Quality Score in AdWords determines how much you will pay for each click as well as where Google AdWords will show your ads on the page. It behooves every account manager and website owner to strive for the best Quality Score possible to control costs and improve exposure.

So what can you do to improve your own Quality Score?

1. First you need to find it and know what the number is. You can mouse over each keyword to bring up a speech bubble to see your quality score or you can add the Quality Score to your columns when on the keyword tab. You’ll find the Quality Score in the Attributes Section 3 choices down.

2. If your quality score is below 4, typically your cost per click will be impacted as well as your first page bid. Lower than that and Google may start to minimally serve your program. Get to 2 and 3 or lower and your keyword may get the “shown rarely due to Quality Score” notice – which means you may want to pause or delete that keyword.

3. I’ve seen situations where a on-target keyword gets a bad quality score and Google stops serving ads on that keyword.
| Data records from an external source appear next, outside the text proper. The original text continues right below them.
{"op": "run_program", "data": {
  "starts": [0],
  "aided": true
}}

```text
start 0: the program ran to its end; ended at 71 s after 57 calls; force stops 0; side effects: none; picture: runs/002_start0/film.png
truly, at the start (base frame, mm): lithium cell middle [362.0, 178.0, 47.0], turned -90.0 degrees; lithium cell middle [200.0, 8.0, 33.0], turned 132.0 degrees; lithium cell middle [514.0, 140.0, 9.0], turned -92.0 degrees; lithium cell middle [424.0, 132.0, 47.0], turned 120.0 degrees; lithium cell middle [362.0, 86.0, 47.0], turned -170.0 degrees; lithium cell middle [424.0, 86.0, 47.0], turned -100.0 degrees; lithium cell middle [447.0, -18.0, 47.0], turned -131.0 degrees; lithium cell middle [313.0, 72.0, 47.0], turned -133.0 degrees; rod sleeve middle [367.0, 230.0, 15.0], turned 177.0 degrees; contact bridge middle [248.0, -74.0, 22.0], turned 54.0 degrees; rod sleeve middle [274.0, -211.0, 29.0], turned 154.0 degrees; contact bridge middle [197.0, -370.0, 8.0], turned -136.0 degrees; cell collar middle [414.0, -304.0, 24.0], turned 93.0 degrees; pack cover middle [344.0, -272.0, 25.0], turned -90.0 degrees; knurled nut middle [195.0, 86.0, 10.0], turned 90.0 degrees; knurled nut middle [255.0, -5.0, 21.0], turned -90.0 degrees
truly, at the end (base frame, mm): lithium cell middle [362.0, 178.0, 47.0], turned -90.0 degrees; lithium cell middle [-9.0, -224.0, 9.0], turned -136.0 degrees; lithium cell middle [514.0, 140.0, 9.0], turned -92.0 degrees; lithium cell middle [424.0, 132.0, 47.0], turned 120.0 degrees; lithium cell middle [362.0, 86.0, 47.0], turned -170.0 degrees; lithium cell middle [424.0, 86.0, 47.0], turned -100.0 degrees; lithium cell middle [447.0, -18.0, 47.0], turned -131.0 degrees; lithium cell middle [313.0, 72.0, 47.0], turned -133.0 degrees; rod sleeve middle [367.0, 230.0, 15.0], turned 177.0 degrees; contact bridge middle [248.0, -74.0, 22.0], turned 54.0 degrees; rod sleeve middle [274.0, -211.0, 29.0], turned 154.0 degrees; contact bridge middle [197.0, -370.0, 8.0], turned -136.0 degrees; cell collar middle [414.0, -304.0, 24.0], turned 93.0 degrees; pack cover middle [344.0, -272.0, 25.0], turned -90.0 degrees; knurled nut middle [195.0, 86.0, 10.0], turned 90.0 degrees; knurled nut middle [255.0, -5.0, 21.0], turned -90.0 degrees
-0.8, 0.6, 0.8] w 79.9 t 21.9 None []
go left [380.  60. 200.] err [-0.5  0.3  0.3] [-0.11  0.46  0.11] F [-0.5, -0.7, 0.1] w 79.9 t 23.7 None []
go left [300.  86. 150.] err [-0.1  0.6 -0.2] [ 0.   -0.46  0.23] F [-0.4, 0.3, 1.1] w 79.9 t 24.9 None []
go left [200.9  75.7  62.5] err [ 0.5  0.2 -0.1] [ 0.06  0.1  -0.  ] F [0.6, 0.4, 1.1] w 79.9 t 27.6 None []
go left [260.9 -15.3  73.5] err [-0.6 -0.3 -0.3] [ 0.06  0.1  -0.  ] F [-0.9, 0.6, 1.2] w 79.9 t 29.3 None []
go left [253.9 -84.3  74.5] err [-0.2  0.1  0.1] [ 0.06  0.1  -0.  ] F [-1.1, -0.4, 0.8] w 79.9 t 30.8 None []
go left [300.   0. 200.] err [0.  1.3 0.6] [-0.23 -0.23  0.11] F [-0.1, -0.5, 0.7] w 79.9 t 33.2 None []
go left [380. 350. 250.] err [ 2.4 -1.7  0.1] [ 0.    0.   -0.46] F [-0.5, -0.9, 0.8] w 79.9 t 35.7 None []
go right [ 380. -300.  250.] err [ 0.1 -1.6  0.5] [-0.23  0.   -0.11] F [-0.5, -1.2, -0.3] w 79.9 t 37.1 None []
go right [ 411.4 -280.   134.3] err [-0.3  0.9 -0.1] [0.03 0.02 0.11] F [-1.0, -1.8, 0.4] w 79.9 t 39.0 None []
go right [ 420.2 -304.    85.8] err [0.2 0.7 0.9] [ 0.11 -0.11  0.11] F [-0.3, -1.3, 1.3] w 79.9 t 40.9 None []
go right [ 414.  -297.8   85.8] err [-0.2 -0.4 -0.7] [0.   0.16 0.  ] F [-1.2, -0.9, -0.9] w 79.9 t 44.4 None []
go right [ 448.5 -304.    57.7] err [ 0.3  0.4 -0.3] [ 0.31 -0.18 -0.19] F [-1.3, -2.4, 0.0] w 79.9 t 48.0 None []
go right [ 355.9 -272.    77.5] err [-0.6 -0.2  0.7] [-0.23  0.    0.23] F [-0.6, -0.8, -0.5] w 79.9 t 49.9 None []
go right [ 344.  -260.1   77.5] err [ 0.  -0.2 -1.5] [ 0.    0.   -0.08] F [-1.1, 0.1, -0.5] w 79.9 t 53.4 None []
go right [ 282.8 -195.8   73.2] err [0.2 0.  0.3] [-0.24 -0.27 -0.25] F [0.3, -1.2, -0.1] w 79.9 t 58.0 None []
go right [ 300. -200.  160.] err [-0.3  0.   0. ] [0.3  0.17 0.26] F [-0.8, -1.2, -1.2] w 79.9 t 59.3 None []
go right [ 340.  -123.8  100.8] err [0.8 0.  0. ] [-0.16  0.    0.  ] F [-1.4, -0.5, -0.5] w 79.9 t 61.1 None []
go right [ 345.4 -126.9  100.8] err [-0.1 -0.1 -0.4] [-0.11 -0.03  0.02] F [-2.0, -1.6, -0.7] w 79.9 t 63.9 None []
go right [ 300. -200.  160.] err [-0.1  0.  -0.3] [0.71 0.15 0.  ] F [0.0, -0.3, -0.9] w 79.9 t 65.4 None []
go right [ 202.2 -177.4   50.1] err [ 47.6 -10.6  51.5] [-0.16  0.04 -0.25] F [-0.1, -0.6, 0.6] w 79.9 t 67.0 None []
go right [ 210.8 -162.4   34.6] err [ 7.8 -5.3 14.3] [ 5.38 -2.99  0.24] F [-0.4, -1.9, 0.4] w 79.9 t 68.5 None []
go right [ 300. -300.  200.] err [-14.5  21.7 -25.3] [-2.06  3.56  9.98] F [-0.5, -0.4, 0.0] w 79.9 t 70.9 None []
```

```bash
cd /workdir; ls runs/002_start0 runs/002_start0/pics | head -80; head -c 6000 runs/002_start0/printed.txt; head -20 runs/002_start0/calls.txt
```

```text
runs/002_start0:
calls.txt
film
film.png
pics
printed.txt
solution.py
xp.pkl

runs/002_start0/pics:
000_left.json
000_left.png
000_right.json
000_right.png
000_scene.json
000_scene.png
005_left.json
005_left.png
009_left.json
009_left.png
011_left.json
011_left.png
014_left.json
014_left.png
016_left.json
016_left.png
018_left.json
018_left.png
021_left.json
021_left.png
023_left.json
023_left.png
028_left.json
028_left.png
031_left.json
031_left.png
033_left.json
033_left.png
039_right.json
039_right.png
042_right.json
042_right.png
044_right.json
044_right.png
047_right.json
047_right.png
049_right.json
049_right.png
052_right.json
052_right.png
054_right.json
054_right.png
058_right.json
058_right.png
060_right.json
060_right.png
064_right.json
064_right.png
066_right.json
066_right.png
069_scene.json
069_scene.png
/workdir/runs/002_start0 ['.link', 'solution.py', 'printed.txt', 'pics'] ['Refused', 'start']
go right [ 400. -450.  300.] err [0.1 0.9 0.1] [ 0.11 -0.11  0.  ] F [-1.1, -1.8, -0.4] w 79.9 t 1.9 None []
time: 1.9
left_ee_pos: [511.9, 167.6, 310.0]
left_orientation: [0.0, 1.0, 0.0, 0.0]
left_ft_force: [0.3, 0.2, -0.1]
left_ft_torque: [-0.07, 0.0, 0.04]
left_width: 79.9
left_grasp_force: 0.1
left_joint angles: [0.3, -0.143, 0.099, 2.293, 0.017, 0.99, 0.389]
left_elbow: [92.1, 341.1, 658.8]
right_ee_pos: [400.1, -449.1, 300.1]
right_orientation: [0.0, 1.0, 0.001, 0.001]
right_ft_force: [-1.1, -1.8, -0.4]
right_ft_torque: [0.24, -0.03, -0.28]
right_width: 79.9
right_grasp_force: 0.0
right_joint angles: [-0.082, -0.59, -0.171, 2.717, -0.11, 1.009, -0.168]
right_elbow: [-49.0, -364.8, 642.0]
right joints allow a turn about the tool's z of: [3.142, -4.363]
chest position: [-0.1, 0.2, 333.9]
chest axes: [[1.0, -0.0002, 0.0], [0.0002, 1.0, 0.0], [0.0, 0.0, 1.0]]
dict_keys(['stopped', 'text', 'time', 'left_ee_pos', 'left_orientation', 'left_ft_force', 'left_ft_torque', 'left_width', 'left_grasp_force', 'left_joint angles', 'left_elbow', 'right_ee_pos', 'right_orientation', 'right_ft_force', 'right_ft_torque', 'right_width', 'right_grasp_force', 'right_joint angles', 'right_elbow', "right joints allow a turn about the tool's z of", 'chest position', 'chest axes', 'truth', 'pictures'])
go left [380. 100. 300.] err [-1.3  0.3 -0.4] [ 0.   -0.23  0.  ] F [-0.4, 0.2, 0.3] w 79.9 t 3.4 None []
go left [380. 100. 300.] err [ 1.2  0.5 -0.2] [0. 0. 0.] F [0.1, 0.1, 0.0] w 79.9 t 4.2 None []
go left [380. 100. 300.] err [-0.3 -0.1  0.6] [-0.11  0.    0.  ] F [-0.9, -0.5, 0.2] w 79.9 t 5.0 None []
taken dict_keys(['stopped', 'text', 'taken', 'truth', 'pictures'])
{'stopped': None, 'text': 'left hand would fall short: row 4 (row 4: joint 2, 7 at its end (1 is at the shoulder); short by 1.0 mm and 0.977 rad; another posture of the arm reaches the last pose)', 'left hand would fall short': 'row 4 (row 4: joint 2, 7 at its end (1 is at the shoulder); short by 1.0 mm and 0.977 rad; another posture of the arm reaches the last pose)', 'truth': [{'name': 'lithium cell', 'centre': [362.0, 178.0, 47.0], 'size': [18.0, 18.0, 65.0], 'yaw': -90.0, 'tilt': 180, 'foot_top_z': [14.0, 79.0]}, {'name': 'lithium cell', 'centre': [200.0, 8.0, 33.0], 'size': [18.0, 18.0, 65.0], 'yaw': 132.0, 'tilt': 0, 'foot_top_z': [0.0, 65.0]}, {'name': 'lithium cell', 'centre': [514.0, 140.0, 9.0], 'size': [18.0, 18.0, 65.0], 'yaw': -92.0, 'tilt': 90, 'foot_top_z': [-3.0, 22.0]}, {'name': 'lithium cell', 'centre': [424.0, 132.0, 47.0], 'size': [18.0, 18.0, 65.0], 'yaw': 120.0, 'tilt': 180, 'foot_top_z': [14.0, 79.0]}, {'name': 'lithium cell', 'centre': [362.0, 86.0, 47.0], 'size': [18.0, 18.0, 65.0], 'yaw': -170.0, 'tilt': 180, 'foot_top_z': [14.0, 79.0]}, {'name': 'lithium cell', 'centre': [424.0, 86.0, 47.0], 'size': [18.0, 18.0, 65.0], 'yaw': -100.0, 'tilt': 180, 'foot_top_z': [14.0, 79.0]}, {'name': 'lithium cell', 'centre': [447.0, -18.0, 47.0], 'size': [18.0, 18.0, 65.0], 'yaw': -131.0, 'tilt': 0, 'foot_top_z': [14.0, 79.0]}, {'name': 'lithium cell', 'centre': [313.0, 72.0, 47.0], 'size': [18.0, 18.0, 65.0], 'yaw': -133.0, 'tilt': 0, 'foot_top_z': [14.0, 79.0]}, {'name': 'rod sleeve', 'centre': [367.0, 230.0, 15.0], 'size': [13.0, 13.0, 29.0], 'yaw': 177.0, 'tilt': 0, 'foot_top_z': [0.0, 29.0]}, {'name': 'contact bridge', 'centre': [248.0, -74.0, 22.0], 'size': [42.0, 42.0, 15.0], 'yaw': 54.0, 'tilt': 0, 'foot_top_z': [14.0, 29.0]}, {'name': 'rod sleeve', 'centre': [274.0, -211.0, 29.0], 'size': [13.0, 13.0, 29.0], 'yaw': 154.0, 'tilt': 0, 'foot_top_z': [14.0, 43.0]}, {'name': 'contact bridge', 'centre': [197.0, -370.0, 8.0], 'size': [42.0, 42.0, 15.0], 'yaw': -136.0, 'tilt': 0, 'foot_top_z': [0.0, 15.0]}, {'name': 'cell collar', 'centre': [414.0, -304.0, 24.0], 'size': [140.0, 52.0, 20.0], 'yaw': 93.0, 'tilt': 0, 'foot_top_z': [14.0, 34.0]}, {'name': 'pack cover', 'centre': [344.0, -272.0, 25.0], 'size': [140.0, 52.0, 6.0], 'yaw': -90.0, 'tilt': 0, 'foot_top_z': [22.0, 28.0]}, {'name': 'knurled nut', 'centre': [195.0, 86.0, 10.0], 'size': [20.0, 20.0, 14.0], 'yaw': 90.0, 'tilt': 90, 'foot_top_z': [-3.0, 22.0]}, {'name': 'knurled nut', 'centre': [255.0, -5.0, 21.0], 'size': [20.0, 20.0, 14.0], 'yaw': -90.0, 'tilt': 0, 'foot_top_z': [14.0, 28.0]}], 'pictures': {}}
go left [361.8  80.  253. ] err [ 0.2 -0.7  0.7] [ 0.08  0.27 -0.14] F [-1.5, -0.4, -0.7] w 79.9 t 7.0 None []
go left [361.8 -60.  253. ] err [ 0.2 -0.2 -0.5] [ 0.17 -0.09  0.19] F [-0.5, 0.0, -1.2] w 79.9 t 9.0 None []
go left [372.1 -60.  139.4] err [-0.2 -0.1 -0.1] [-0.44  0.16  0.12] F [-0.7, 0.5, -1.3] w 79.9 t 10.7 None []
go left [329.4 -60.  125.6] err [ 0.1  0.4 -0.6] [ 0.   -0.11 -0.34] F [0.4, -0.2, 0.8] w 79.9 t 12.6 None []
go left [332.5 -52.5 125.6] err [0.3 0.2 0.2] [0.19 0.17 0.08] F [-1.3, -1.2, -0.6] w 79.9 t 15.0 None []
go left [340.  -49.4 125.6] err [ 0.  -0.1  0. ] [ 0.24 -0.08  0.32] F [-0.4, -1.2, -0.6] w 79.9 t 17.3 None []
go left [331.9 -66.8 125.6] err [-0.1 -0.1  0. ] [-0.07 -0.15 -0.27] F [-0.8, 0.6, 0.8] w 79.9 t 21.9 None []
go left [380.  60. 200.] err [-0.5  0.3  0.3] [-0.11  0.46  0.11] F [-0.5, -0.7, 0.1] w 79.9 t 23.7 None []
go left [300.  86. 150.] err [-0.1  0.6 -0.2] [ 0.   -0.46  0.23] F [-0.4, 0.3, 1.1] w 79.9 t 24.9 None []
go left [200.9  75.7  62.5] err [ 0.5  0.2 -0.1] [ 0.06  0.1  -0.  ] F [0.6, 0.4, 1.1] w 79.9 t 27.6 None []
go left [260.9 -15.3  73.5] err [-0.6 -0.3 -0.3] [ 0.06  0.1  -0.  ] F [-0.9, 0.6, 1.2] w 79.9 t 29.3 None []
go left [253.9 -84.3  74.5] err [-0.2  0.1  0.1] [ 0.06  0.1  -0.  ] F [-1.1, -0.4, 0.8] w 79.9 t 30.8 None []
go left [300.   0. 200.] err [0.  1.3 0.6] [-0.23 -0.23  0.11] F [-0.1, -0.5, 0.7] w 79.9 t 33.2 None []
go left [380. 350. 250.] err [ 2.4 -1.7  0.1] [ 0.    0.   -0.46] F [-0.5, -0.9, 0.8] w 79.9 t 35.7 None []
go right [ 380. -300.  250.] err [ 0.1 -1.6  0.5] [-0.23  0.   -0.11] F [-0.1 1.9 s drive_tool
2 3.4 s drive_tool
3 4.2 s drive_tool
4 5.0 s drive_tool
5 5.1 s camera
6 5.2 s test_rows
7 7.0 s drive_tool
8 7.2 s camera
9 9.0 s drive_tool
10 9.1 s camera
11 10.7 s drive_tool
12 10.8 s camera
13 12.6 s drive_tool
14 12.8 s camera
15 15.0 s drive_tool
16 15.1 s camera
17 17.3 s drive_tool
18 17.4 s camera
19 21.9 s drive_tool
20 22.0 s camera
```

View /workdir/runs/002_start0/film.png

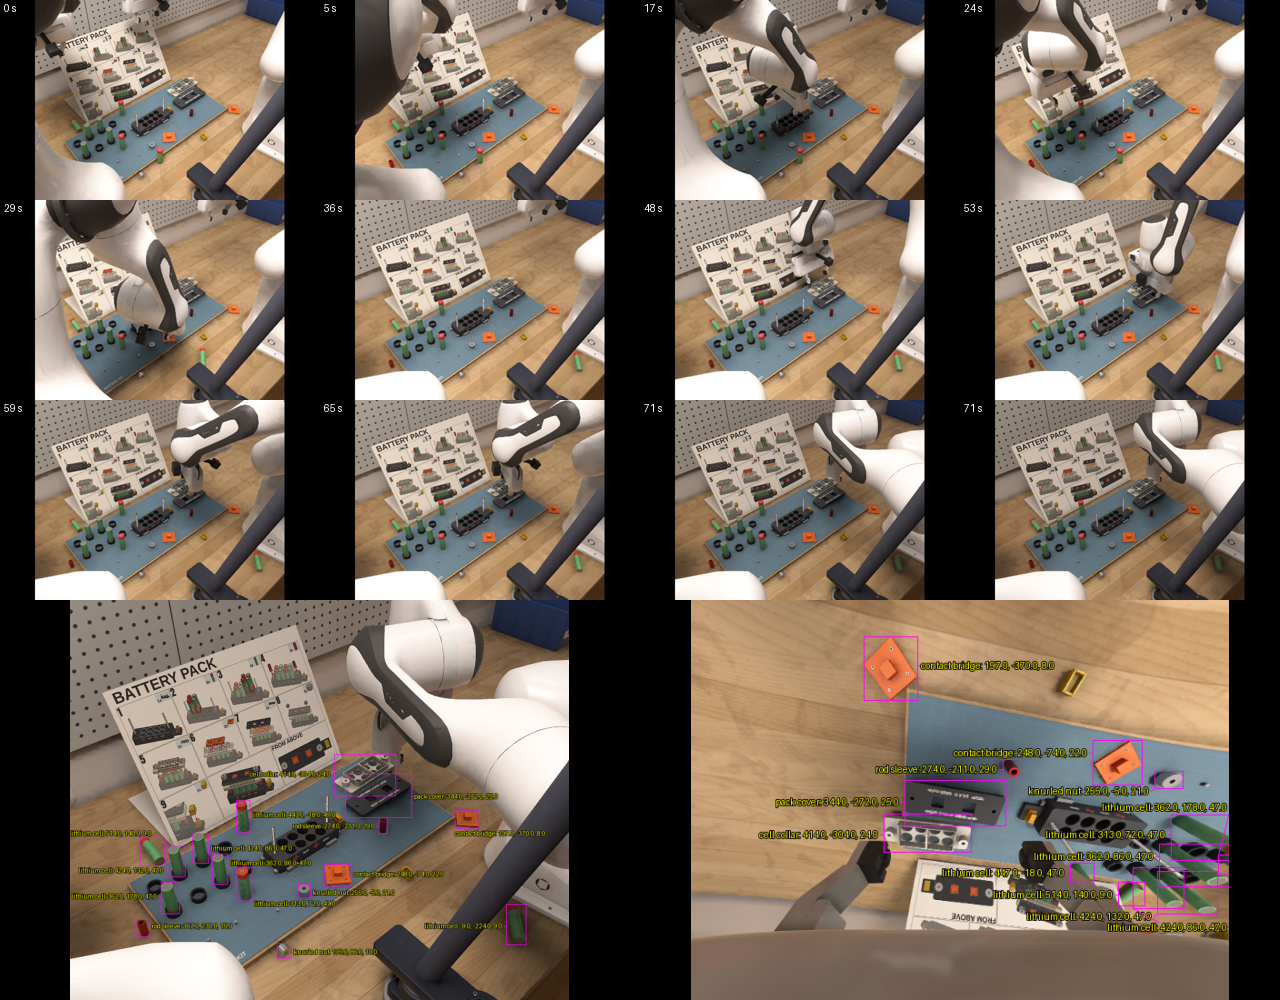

The steps to remediating this type of problem I’ll cover on Thursday so please check back. There are things you can do to try to get Google to show ads again, but it takes more time to solve those types of issues.

4. Here are a few of the relatively unknown facts about Quality Score.

  • Keyword stuffing on your landing page will not help you improve your quality score. Google determines Quality Score based on scoring of your entire website at one domain, not just based on one site page. So transparency and a privacy policy help your landing page/domain Quality Score.
  • Only the exact match variation of your keyword impacts the actual Quality Score. Broad Match and Phrase Match performance do not factor in to the ranking.
  • Keywords with zero impressions will not affect your quality score. Now, keywords with impressions and no clicks and therefore a low CTR will definitely impact your Quality Score.
  • Quality Score is not updated every day. Although your ability to participate in the AdWords auction is calculated with every search that matches phrases and words in your keyword list, be aware that landing page Quality Score and the first page bid are not recalculated. In fact landing page may only be update every month or so.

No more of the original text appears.